Working with the people
Marie Therese (45), a nun working at Kivumu Health Center in the western province of Kivumu, explains in detail Rwanda’s performance-based system for health workers. Voluntary health workers, four for each village, are given a bonus of about 1,000 Rwandan francs (less than $2) for every infected person they manage to bring to the clinic.
In addition to the nationwide performance-based system, the Kivumu Center and other centers across the nation work together with witch doctors, such as the 38-year-old Uwanyirigira Zamuda, the healer of the Muhaga village near the clinic.

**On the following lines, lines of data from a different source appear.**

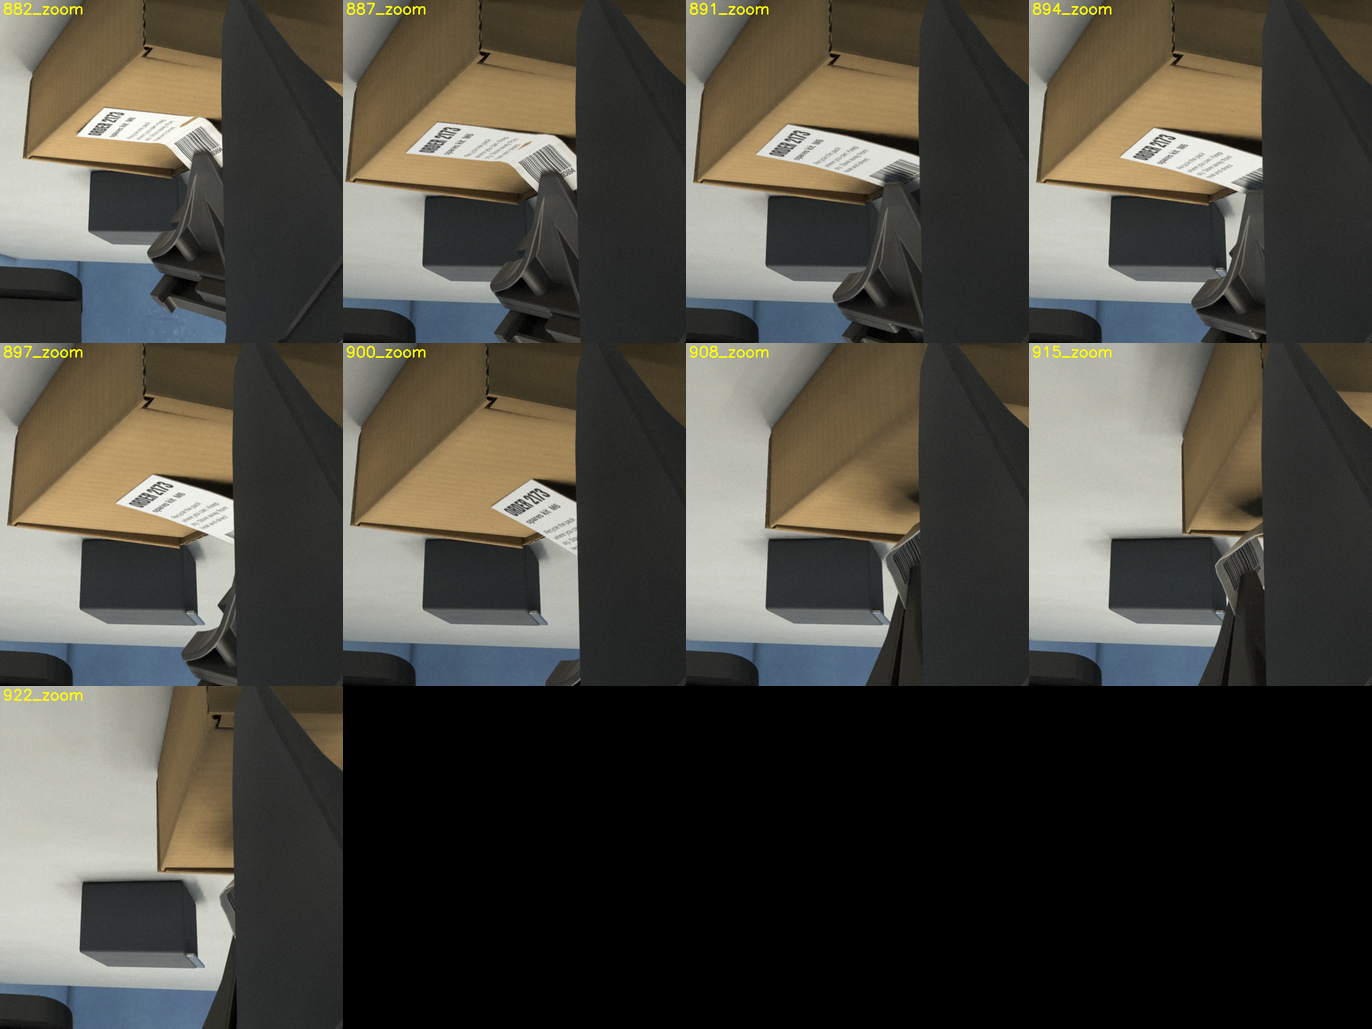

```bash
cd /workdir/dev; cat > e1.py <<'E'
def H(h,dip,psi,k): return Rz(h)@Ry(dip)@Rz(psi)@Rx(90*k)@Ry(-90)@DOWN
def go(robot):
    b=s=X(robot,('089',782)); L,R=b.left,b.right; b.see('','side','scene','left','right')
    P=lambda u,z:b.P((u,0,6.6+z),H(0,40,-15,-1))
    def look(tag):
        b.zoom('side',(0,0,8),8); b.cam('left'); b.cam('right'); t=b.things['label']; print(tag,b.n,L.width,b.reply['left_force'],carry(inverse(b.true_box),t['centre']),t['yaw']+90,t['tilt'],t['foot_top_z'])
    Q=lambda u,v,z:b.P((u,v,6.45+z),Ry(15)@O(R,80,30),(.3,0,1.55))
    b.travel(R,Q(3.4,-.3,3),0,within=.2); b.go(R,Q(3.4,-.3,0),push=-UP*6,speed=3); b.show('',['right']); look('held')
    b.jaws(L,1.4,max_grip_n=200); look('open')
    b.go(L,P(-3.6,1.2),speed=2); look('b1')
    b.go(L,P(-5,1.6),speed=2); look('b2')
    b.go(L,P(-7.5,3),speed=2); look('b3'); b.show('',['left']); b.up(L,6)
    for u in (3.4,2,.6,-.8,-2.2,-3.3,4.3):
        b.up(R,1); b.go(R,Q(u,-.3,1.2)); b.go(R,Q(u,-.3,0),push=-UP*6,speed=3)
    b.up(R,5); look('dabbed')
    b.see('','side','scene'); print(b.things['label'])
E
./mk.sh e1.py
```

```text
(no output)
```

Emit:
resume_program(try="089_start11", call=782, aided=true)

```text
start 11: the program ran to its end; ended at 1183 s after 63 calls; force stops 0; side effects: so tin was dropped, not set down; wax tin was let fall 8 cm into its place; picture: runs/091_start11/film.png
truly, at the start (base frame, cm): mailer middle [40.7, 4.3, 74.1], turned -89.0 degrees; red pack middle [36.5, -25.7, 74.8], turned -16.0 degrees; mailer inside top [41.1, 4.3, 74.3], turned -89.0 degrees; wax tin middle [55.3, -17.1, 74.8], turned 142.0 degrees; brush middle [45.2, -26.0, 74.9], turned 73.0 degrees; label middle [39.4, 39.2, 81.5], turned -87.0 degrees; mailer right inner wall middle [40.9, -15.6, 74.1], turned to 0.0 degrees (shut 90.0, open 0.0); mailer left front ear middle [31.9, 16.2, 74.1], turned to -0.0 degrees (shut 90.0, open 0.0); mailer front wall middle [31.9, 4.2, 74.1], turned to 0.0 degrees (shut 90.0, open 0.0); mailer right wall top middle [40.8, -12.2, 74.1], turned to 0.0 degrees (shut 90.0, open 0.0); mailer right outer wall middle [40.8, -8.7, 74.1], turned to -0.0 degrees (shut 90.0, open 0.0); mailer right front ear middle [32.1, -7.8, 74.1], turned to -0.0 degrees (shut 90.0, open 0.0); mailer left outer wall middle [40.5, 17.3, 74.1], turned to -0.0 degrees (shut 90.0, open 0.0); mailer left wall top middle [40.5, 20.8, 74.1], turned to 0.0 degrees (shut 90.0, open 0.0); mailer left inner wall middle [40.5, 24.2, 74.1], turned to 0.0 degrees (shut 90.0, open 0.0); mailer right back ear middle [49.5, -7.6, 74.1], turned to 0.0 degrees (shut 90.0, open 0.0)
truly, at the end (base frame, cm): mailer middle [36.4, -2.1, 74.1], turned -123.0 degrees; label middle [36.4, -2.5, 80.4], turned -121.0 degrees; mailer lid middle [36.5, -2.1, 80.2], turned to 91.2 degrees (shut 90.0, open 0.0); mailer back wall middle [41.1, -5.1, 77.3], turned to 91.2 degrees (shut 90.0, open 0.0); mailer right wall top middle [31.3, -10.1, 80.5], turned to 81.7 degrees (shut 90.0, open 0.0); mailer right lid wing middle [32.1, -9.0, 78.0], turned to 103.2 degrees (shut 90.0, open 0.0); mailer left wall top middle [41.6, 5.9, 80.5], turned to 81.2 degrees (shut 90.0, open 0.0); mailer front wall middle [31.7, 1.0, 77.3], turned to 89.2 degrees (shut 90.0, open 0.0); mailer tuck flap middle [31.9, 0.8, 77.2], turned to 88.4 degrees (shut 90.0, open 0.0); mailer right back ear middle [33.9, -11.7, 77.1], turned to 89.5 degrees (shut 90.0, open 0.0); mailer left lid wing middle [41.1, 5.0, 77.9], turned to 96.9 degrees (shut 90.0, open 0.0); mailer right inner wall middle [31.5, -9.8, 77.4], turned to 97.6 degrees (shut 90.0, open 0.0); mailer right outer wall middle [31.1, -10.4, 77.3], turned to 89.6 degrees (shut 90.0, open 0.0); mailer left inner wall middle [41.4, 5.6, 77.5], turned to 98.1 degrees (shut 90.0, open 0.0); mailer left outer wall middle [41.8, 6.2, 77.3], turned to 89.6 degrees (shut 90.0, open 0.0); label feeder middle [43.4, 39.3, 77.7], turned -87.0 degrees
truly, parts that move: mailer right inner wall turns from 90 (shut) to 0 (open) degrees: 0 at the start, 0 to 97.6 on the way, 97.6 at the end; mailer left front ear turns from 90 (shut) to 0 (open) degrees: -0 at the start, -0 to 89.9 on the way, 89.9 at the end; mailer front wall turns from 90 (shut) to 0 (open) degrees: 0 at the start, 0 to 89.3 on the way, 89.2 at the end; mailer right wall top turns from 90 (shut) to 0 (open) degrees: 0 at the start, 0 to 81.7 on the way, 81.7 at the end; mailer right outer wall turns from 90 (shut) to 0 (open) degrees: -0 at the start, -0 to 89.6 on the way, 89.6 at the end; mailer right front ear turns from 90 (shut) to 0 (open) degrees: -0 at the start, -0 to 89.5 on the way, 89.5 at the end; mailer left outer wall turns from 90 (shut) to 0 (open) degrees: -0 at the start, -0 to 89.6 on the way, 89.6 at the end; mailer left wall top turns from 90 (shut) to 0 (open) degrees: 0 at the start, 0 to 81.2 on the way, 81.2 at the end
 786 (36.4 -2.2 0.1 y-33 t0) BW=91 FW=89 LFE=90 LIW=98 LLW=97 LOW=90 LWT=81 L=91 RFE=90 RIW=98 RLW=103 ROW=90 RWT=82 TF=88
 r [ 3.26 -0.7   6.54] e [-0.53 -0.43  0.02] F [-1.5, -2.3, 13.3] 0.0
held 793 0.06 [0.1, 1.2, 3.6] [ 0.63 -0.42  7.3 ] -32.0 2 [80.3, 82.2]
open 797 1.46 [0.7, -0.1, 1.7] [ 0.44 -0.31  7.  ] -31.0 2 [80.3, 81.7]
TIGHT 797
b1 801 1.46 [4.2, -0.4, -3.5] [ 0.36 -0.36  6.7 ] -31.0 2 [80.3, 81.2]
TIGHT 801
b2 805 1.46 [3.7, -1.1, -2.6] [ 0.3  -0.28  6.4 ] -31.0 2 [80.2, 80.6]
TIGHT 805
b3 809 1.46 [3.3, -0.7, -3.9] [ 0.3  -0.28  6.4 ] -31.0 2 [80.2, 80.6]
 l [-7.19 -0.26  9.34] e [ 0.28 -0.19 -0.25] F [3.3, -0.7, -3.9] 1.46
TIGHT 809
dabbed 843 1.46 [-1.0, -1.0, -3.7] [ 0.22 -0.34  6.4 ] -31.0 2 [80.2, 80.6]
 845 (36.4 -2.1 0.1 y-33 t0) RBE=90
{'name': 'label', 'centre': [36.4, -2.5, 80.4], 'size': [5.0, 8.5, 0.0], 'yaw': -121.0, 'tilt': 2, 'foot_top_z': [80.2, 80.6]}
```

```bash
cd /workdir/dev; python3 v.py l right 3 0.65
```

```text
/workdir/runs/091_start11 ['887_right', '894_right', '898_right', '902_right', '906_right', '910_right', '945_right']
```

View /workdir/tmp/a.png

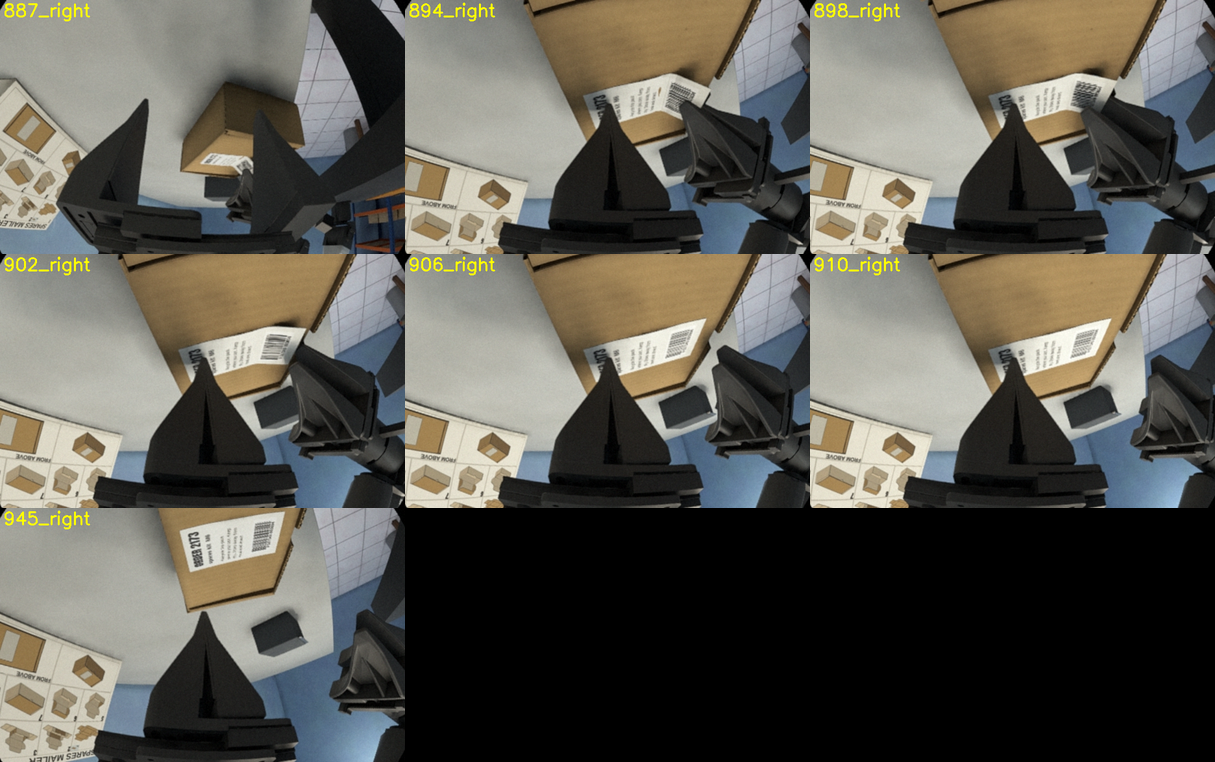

Zamuda says she specializes in treating skin infections, mental illness and breaking evil curses on people, but she knows when to refer her patients to clinics. She is trained to spot signs of TB, malaria and HIV every year by Ministry of Health officials. She also gets a bonus for the people she refers to the clinic, which is insignificant for Zamuda, who makes $200 per patient cured, but she does not see referring a person she knows she cannot help as losing business. “No, it is not about losing income. It is about helping people,” she says, putting her arm around her 4-year-old daughter, who will be the next healer of Muhaga.
For all the good work they do, the Global Fund, as the panel of independent reviewers noted, might find itself struggling in the following years. Funding from donor governments fell by 10 percent in 2010, according to figures from the Joint United Nations Programme on HIV/AIDS (UNAIDS). Funding from Germany fell by 23 percent, while Spanish funding fell by nearly 40 percent. In addition to improving scrutiny over the usage of funds by the donees, one viable way out could be enlisting new donors, which the Global Fund is already considering. As brutal as it sounds, the lives of millions of people are at stake and turning to prospering nations that have not traditionally been donors could help perpetuate the Global Fund’s life-saving results.